ファッション・アクセサリ

2007年6月 7日 (木)

『 靴みがき(後編) 』

ブラシとウエス(使い古しの綿シャツとか:元々は「waste(くず)」から由来する。ボロ布やボロのこと:だそうだ(三省堂「広辞林」より)で、埃やドロなんかを落とす。

靴クリーナー(クリーム)でさらに細かい埃をウエスで拭取る。

革の表面が次のクリームと馴染みやすくなるよう、湿気を帯びるのを待つ。

続いて靴の色に合わせた靴クリームを全体にまんべんなく、また、色落ちしてしまったところには、たっぷり「染色する気持ち」で塗りこむ。

他の靴も同じ順で進めるので、ここでしばし時間をおくことになる。

クリームが靴の肌に染込むのを待つように。

最後はまた使っていない「ウエス」で丁寧に「光れ、光れ!」と念じながら、革の表面を磨く。
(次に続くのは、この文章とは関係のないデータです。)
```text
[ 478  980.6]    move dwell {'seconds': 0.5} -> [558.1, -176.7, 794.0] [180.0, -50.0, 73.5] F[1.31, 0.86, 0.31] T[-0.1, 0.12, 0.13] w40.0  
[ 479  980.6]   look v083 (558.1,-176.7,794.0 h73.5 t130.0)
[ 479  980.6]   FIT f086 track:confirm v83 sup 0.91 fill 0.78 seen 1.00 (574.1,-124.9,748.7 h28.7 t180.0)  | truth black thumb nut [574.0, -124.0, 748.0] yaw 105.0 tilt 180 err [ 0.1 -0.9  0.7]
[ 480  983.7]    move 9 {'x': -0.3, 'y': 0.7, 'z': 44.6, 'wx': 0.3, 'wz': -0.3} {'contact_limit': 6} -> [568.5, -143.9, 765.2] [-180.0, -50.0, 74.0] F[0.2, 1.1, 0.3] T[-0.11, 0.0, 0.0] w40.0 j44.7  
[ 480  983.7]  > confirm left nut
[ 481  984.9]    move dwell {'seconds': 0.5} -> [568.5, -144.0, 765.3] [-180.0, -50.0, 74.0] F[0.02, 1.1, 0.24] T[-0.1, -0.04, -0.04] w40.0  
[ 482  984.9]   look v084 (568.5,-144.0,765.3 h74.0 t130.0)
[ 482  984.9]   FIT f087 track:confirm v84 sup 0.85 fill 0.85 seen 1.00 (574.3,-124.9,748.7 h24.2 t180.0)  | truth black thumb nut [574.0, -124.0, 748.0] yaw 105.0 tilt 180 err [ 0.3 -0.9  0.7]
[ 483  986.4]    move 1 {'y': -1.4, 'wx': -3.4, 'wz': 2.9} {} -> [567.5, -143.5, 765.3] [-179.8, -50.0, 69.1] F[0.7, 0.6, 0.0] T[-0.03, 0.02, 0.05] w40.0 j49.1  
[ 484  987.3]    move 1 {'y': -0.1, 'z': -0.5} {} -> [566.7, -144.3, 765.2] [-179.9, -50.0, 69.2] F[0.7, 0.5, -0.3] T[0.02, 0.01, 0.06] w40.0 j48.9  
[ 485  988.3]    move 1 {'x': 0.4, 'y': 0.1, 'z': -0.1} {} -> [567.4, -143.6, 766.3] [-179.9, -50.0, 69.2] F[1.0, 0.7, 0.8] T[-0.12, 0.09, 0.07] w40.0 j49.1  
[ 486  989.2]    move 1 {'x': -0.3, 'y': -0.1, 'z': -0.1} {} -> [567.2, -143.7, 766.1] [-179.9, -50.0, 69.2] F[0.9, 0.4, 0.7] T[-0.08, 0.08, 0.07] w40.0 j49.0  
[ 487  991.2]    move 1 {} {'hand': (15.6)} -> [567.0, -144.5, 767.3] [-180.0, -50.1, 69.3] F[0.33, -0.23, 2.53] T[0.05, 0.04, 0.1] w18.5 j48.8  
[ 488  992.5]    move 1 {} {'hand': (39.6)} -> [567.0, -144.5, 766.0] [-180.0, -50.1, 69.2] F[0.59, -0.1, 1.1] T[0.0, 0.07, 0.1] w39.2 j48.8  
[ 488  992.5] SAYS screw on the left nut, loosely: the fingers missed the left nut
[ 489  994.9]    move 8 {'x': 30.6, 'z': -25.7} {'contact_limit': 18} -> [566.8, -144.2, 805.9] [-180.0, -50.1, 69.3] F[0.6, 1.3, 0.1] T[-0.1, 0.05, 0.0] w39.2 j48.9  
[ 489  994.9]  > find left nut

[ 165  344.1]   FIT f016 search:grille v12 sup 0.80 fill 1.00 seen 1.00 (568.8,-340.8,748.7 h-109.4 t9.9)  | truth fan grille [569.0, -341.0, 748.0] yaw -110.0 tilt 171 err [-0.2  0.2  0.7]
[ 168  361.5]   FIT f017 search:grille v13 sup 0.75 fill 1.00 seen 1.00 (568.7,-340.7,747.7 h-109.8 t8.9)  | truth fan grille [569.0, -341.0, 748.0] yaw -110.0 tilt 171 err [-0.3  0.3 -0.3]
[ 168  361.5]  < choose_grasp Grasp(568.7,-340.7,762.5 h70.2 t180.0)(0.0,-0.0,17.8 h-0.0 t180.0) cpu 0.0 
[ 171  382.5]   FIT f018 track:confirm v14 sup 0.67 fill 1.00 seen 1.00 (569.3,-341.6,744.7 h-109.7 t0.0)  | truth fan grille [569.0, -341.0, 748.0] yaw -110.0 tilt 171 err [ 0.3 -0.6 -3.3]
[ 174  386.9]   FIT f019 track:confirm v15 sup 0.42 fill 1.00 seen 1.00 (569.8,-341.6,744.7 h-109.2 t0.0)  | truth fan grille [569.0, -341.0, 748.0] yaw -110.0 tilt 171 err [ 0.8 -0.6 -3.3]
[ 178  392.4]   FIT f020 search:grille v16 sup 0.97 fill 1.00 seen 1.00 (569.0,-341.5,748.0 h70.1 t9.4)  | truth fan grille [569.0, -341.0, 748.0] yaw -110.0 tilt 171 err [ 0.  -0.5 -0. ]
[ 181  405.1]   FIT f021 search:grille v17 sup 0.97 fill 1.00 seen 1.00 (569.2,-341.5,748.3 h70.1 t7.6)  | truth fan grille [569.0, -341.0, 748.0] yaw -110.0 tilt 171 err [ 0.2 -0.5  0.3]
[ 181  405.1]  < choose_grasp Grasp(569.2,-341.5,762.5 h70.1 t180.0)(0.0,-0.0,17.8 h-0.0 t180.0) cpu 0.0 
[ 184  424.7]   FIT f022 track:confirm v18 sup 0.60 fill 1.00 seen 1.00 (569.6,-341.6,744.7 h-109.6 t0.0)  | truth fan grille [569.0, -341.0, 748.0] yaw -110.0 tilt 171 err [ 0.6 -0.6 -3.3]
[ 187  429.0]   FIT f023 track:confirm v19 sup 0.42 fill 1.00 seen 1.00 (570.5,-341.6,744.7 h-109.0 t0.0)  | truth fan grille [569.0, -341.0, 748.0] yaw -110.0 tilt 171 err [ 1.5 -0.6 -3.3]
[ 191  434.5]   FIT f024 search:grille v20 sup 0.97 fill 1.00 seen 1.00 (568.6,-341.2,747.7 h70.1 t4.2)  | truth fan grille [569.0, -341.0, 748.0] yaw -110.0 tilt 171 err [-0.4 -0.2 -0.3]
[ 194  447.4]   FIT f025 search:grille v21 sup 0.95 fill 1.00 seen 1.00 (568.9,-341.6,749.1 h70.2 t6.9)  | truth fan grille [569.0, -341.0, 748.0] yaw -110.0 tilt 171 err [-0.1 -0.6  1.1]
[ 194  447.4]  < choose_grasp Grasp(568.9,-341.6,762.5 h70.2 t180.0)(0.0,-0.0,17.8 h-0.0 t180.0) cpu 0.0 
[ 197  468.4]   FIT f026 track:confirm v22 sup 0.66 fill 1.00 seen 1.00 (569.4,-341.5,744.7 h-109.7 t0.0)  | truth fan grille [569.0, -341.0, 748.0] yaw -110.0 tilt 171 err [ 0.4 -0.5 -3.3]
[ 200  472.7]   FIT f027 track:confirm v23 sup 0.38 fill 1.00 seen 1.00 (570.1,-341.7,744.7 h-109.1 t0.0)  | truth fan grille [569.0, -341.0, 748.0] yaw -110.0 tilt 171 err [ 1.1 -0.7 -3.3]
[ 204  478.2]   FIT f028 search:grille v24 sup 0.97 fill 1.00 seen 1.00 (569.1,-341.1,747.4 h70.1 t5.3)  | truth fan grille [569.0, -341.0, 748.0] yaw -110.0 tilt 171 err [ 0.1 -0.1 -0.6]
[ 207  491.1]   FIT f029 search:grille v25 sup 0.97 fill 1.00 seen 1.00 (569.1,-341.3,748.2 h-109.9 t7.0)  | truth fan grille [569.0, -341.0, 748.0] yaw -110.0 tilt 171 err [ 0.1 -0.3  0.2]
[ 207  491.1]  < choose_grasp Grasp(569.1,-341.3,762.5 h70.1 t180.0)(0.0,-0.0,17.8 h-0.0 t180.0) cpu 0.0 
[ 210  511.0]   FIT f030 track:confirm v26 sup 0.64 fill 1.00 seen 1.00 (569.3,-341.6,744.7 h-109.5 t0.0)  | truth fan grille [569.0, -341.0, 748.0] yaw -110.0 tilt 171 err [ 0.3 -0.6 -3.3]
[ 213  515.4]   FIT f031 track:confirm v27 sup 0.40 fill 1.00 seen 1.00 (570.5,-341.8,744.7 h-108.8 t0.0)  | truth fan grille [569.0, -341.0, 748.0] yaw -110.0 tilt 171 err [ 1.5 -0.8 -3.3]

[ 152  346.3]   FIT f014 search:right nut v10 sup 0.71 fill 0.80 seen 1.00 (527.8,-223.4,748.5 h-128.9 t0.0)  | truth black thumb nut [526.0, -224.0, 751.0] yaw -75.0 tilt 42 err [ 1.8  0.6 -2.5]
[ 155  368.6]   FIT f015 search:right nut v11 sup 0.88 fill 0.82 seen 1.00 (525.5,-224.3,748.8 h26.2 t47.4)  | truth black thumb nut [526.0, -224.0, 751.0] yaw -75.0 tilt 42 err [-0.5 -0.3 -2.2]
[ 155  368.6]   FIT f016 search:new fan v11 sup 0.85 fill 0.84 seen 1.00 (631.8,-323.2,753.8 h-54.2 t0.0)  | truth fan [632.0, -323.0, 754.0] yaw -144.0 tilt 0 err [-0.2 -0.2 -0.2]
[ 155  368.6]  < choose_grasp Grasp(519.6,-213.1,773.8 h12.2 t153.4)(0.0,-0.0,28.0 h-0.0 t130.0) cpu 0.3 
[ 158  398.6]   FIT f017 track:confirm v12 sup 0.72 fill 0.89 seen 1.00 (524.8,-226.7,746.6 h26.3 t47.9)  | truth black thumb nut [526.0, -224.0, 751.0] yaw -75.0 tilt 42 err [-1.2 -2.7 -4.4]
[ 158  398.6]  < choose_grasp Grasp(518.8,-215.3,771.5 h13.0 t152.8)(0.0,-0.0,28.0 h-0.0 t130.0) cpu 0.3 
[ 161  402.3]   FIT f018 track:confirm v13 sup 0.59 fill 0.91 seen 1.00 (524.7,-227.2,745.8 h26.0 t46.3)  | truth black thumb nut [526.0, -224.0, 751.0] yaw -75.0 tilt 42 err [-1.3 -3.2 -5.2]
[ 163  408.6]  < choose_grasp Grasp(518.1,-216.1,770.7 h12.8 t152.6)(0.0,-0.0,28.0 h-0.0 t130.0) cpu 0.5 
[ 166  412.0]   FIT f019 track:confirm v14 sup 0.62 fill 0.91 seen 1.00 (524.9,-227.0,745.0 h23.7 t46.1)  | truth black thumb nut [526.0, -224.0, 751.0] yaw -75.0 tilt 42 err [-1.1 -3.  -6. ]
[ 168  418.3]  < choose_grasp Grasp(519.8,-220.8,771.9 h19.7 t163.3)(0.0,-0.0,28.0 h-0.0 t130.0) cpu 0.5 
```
するとさっきまでしっとりなめし革だったのが、見る見るうちに光を反射し始める。

革靴の質感の中に輝きを持つとそれは『艶(つや)』と呼ばれる。

手入れの行き届いた靴には、この『艶』が、しかも重厚な艶がある。

僕のお気に入り靴に、黒革のポストマンシューズ(郵便配達夫が履く、底が真平らの靴:《RED WING》社製)というのがあった。

この靴は良く履き、よく磨いた。

ある時、磨きたてのこの靴を履いて出かけた。

電車を乗り継いでのことだった。

JR品川駅のホームを歩いていたのだが、アナウンスの言われるまま、線路に落ちないよう足元(あしもと)に気を使ったその時、僕は目を奪われた。

快晴のその日の青い空が、自分のお気に入りの黒い革靴に映っていたのだ。

僕は驚いたが、その日一日、青い空を履いて、東京の街を歩いた。

もちろんすこぶる爽快な気分だった。
                            (了)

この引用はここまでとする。